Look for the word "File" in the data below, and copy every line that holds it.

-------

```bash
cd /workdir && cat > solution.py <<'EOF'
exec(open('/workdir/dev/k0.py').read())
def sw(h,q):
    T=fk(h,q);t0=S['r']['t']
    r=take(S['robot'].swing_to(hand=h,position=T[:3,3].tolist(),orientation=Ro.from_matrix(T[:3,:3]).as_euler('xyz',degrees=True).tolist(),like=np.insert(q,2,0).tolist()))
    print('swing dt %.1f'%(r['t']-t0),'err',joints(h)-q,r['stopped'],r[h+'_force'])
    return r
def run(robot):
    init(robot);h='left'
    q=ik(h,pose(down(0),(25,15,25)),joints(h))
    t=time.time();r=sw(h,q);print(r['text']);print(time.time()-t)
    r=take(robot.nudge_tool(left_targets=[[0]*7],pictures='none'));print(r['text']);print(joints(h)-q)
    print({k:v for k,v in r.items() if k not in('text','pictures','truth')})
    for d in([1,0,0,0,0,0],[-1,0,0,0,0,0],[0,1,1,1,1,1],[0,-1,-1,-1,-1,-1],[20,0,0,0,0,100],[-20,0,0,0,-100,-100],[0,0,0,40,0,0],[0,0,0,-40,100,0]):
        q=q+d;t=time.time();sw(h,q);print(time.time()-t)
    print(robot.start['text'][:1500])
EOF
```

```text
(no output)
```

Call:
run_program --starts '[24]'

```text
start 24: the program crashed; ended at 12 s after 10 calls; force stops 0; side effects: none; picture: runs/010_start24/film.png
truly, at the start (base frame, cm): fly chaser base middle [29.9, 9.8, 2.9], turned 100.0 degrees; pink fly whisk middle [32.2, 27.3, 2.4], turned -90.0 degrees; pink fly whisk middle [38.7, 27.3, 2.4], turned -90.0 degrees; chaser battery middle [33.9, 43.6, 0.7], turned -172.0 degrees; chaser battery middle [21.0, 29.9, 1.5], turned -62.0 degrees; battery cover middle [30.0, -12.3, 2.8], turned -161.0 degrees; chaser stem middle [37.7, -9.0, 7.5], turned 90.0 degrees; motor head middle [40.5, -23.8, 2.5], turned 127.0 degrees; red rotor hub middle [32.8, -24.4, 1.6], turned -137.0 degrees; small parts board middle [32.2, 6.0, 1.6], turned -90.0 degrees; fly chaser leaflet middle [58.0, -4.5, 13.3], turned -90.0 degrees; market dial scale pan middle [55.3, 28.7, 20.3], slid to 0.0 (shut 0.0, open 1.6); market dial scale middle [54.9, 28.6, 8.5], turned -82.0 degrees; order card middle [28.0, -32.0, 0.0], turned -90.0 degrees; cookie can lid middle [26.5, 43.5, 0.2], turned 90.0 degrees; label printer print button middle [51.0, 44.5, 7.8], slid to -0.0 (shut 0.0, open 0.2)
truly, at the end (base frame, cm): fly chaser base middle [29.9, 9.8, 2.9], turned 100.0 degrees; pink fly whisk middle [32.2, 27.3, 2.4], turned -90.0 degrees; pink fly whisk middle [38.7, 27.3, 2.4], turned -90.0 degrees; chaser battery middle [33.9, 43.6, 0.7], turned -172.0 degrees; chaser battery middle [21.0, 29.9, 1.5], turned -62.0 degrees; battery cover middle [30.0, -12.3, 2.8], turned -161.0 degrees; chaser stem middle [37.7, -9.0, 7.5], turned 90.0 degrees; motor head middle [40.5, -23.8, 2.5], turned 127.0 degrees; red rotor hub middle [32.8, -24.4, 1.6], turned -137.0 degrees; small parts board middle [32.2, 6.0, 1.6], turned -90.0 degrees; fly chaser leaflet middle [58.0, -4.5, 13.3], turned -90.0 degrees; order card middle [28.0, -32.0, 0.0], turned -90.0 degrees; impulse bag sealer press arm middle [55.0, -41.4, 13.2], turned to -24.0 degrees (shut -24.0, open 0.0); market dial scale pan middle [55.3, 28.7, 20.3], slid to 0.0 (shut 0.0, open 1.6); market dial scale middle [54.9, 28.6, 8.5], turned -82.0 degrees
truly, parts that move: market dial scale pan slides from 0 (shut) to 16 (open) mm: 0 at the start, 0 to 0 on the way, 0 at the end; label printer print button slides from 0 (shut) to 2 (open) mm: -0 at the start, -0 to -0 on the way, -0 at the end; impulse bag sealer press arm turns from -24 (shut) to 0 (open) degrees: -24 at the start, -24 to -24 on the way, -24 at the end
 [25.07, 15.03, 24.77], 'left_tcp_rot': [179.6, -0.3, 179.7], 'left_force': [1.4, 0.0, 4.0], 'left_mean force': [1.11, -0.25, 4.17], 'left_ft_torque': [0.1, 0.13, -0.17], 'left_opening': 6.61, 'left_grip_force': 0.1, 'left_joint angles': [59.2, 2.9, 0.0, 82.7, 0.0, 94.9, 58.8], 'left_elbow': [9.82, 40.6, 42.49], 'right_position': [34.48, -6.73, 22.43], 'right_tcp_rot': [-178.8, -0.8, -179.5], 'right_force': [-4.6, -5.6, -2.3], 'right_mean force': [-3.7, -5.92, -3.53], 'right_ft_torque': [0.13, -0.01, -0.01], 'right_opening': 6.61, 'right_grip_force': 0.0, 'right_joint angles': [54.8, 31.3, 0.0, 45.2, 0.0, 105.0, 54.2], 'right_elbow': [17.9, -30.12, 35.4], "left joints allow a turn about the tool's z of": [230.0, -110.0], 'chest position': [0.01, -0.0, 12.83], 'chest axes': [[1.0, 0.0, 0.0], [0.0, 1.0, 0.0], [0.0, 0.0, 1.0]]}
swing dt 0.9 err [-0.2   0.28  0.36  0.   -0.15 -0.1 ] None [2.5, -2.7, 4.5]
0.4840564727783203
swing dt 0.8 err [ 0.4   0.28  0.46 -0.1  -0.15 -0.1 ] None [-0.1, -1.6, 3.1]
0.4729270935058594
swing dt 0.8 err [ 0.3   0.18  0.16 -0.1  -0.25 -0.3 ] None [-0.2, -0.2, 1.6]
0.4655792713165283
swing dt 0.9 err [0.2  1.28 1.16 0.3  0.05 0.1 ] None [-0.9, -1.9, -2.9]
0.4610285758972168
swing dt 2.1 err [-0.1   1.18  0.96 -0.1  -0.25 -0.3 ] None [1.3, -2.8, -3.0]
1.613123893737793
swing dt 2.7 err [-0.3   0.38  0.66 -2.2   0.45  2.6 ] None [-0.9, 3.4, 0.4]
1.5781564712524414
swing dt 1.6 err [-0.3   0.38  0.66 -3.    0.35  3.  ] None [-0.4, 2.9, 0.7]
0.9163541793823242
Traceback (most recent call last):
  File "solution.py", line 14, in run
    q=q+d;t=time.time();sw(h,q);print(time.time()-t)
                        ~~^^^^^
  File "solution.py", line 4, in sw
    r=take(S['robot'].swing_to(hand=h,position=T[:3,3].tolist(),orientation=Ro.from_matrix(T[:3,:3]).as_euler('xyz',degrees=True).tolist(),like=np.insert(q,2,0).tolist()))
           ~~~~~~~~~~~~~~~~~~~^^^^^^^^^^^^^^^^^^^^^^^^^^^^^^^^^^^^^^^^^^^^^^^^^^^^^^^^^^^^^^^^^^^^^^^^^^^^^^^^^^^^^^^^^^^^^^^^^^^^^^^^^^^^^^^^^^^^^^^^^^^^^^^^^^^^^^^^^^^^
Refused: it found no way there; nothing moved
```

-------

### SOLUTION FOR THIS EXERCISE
  File "solution.py", line 14, in run
  File "solution.py", line 4, in sw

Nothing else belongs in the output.